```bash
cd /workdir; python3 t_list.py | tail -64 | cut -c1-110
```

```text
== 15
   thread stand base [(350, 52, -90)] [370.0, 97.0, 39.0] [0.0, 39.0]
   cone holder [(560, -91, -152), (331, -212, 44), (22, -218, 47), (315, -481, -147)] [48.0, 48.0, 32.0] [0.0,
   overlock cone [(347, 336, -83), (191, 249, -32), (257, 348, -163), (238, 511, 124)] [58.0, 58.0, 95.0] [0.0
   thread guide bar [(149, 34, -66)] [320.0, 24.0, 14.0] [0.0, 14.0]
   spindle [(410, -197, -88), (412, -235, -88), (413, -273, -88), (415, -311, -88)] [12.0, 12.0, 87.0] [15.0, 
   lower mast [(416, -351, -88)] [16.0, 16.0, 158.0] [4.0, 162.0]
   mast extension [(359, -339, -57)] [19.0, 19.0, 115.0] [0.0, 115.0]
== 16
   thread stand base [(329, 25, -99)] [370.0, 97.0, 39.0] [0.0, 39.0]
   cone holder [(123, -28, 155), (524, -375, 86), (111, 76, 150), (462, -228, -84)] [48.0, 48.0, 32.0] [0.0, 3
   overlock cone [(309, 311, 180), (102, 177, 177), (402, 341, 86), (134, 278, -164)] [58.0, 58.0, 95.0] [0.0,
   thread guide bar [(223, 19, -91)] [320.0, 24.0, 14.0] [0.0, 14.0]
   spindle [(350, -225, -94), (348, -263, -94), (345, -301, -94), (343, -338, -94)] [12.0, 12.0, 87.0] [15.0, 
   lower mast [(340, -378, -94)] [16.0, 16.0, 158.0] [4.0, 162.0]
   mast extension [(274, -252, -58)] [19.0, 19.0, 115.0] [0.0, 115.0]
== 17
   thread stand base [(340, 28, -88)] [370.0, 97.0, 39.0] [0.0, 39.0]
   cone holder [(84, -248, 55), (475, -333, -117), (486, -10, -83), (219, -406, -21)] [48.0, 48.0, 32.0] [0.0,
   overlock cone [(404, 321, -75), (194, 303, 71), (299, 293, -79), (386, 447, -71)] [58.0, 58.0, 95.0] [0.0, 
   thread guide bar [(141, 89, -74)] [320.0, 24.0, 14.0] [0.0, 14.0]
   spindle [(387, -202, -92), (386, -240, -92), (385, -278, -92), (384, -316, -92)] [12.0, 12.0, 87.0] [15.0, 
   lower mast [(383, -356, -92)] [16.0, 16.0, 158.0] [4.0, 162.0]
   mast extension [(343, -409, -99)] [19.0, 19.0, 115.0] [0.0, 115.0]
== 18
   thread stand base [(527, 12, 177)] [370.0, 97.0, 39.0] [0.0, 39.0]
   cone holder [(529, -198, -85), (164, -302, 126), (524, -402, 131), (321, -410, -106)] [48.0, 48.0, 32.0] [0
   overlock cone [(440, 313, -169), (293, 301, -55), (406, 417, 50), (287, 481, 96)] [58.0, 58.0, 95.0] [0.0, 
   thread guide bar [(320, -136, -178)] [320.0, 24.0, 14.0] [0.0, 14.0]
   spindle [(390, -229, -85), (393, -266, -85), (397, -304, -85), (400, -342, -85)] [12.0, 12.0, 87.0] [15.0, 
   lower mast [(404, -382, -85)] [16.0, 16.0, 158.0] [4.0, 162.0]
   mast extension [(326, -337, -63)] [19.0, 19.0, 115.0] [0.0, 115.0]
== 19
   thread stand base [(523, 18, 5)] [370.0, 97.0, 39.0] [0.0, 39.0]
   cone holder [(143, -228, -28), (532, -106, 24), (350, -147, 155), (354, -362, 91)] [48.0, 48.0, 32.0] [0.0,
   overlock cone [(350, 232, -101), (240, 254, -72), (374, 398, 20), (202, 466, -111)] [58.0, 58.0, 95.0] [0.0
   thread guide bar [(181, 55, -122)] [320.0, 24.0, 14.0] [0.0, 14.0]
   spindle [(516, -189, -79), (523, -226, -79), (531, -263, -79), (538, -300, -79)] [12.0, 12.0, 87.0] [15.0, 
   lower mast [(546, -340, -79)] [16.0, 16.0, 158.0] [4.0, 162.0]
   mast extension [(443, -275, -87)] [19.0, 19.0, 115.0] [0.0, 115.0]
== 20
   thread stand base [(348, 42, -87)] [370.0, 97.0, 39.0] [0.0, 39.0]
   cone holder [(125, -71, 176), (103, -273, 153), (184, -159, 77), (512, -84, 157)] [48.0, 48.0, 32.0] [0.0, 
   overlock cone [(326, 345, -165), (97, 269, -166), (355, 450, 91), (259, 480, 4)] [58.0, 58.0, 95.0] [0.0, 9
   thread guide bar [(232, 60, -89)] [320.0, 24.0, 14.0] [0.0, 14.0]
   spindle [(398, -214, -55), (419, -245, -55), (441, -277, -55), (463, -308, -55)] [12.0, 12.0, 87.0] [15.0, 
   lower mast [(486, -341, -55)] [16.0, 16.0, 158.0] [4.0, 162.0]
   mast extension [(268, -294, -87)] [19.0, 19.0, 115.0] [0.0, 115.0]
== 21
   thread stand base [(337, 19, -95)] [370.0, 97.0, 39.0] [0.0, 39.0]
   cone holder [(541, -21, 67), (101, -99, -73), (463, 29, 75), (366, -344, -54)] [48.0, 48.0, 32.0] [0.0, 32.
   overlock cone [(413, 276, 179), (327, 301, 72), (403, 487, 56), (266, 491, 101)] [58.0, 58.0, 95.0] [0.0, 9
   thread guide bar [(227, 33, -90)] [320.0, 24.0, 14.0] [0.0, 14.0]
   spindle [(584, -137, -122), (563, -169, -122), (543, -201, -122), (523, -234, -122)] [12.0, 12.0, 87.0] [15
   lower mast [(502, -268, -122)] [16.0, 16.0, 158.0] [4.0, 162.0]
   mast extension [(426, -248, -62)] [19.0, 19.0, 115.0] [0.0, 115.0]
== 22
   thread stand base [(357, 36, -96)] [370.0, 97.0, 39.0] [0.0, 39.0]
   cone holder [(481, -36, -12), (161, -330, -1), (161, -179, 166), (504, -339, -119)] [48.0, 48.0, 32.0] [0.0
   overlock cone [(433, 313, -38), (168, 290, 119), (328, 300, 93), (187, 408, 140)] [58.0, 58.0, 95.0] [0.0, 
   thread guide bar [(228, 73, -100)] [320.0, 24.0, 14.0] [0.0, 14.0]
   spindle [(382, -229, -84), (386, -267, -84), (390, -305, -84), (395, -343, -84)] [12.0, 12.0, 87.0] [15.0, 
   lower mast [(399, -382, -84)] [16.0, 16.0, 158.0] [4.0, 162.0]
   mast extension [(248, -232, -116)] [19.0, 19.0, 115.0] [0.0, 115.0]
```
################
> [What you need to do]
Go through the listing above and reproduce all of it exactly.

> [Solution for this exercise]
```bash
cd /workdir; python3 t_list.py | tail -64 | cut -c1-110
```

```text
== 15
   thread stand base [(350, 52, -90)] [370.0, 97.0, 39.0] [0.0, 39.0]
   cone holder [(560, -91, -152), (331, -212, 44), (22, -218, 47), (315, -481, -147)] [48.0, 48.0, 32.0] [0.0,
   overlock cone [(347, 336, -83), (191, 249, -32), (257, 348, -163), (238, 511, 124)] [58.0, 58.0, 95.0] [0.0
   thread guide bar [(149, 34, -66)] [320.0, 24.0, 14.0] [0.0, 14.0]
   spindle [(410, -197, -88), (412, -235, -88), (413, -273, -88), (415, -311, -88)] [12.0, 12.0, 87.0] [15.0, 
   lower mast [(416, -351, -88)] [16.0, 16.0, 158.0] [4.0, 162.0]
   mast extension [(359, -339, -57)] [19.0, 19.0, 115.0] [0.0, 115.0]
== 16
   thread stand base [(329, 25, -99)] [370.0, 97.0, 39.0] [0.0, 39.0]
   cone holder [(123, -28, 155), (524, -375, 86), (111, 76, 150), (462, -228, -84)] [48.0, 48.0, 32.0] [0.0, 3
   overlock cone [(309, 311, 180), (102, 177, 177), (402, 341, 86), (134, 278, -164)] [58.0, 58.0, 95.0] [0.0,
   thread guide bar [(223, 19, -91)] [320.0, 24.0, 14.0] [0.0, 14.0]
   spindle [(350, -225, -94), (348, -263, -94), (345, -301, -94), (343, -338, -94)] [12.0, 12.0, 87.0] [15.0, 
   lower mast [(340, -378, -94)] [16.0, 16.0, 158.0] [4.0, 162.0]
   mast extension [(274, -252, -58)] [19.0, 19.0, 115.0] [0.0, 115.0]
== 17
   thread stand base [(340, 28, -88)] [370.0, 97.0, 39.0] [0.0, 39.0]
   cone holder [(84, -248, 55), (475, -333, -117), (486, -10, -83), (219, -406, -21)] [48.0, 48.0, 32.0] [0.0,
   overlock cone [(404, 321, -75), (194, 303, 71), (299, 293, -79), (386, 447, -71)] [58.0, 58.0, 95.0] [0.0, 
   thread guide bar [(141, 89, -74)] [320.0, 24.0, 14.0] [0.0, 14.0]
   spindle [(387, -202, -92), (386, -240, -92), (385, -278, -92), (384, -316, -92)] [12.0, 12.0, 87.0] [15.0, 
   lower mast [(383, -356, -92)] [16.0, 16.0, 158.0] [4.0, 162.0]
   mast extension [(343, -409, -99)] [19.0, 19.0, 115.0] [0.0, 115.0]
== 18
   thread stand base [(527, 12, 177)] [370.0, 97.0, 39.0] [0.0, 39.0]
   cone holder [(529, -198, -85), (164, -302, 126), (524, -402, 131), (321, -410, -106)] [48.0, 48.0, 32.0] [0
   overlock cone [(440, 313, -169), (293, 301, -55), (406, 417, 50), (287, 481, 96)] [58.0, 58.0, 95.0] [0.0, 
   thread guide bar [(320, -136, -178)] [320.0, 24.0, 14.0] [0.0, 14.0]
   spindle [(390, -229, -85), (393, -266, -85), (397, -304, -85), (400, -342, -85)] [12.0, 12.0, 87.0] [15.0, 
   lower mast [(404, -382, -85)] [16.0, 16.0, 158.0] [4.0, 162.0]
   mast extension [(326, -337, -63)] [19.0, 19.0, 115.0] [0.0, 115.0]
== 19
   thread stand base [(523, 18, 5)] [370.0, 97.0, 39.0] [0.0, 39.0]
   cone holder [(143, -228, -28), (532, -106, 24), (350, -147, 155), (354, -362, 91)] [48.0, 48.0, 32.0] [0.0,
   overlock cone [(350, 232, -101), (240, 254, -72), (374, 398, 20), (202, 466, -111)] [58.0, 58.0, 95.0] [0.0
   thread guide bar [(181, 55, -122)] [320.0, 24.0, 14.0] [0.0, 14.0]
   spindle [(516, -189, -79), (523, -226, -79), (531, -263, -79), (538, -300, -79)] [12.0, 12.0, 87.0] [15.0, 
   lower mast [(546, -340, -79)] [16.0, 16.0, 158.0] [4.0, 162.0]
   mast extension [(443, -275, -87)] [19.0, 19.0, 115.0] [0.0, 115.0]
== 20
   thread stand base [(348, 42, -87)] [370.0, 97.0, 39.0] [0.0, 39.0]
   cone holder [(125, -71, 176), (103, -273, 153), (184, -159, 77), (512, -84, 157)] [48.0, 48.0, 32.0] [0.0, 
   overlock cone [(326, 345, -165), (97, 269, -166), (355, 450, 91), (259, 480, 4)] [58.0, 58.0, 95.0] [0.0, 9
   thread guide bar [(232, 60, -89)] [320.0, 24.0, 14.0] [0.0, 14.0]
   spindle [(398, -214, -55), (419, -245, -55), (441, -277, -55), (463, -308, -55)] [12.0, 12.0, 87.0] [15.0, 
   lower mast [(486, -341, -55)] [16.0, 16.0, 158.0] [4.0, 162.0]
   mast extension [(268, -294, -87)] [19.0, 19.0, 115.0] [0.0, 115.0]
== 21
   thread stand base [(337, 19, -95)] [370.0, 97.0, 39.0] [0.0, 39.0]
   cone holder [(541, -21, 67), (101, -99, -73), (463, 29, 75), (366, -344, -54)] [48.0, 48.0, 32.0] [0.0, 32.
   overlock cone [(413, 276, 179), (327, 301, 72), (403, 487, 56), (266, 491, 101)] [58.0, 58.0, 95.0] [0.0, 9
   thread guide bar [(227, 33, -90)] [320.0, 24.0, 14.0] [0.0, 14.0]
   spindle [(584, -137, -122), (563, -169, -122), (543, -201, -122), (523, -234, -122)] [12.0, 12.0, 87.0] [15
   lower mast [(502, -268, -122)] [16.0, 16.0, 158.0] [4.0, 162.0]
   mast extension [(426, -248, -62)] [19.0, 19.0, 115.0] [0.0, 115.0]
== 22
   thread stand base [(357, 36, -96)] [370.0, 97.0, 39.0] [0.0, 39.0]
   cone holder [(481, -36, -12), (161, -330, -1), (161, -179, 166), (504, -339, -119)] [48.0, 48.0, 32.0] [0.0
   overlock cone [(433, 313, -38), (168, 290, 119), (328, 300, 93), (187, 408, 140)] [58.0, 58.0, 95.0] [0.0, 
   thread guide bar [(228, 73, -100)] [320.0, 24.0, 14.0] [0.0, 14.0]
   spindle [(382, -229, -84), (386, -267, -84), (390, -305, -84), (395, -343, -84)] [12.0, 12.0, 87.0] [15.0, 
   lower mast [(399, -382, -84)] [16.0, 16.0, 158.0] [4.0, 162.0]
   mast extension [(248, -232, -116)] [19.0, 19.0, 115.0] [0.0, 115.0]
```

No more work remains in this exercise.